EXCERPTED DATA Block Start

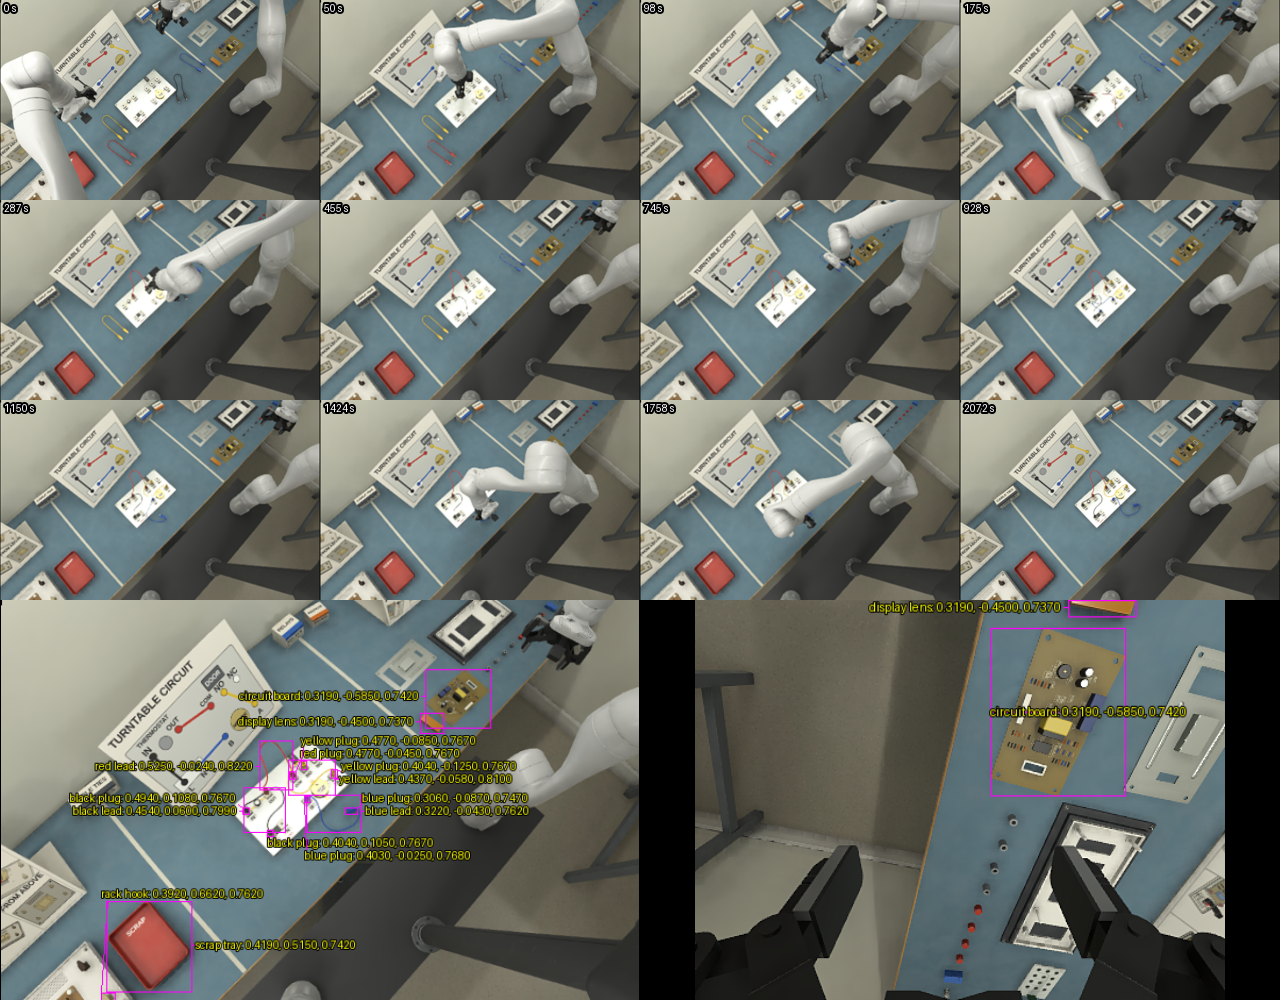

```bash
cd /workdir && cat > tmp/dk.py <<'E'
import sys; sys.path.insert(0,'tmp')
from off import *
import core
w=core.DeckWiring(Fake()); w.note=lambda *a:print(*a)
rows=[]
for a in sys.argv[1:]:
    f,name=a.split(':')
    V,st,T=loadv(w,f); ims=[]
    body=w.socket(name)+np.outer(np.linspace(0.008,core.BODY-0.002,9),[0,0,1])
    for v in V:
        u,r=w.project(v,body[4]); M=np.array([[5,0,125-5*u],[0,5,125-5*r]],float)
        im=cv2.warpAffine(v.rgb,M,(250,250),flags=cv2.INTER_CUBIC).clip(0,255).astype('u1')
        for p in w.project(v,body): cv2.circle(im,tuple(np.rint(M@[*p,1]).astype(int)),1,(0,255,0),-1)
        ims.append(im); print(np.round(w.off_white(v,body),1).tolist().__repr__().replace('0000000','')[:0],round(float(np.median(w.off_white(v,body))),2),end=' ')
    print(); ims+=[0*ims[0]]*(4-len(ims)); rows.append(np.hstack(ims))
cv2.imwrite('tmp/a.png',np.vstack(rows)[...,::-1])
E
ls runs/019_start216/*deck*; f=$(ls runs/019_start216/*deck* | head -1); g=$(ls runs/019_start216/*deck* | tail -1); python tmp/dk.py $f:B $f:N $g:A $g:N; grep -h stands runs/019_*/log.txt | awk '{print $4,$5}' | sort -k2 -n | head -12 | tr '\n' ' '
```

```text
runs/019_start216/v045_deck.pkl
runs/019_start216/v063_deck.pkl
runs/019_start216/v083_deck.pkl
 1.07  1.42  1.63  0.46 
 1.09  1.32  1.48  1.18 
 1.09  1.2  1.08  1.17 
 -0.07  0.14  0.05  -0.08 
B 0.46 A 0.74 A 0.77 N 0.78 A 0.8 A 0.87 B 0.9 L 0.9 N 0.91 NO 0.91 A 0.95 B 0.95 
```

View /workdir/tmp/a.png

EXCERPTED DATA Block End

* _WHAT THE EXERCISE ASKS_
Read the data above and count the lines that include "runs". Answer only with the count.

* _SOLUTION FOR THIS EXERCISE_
4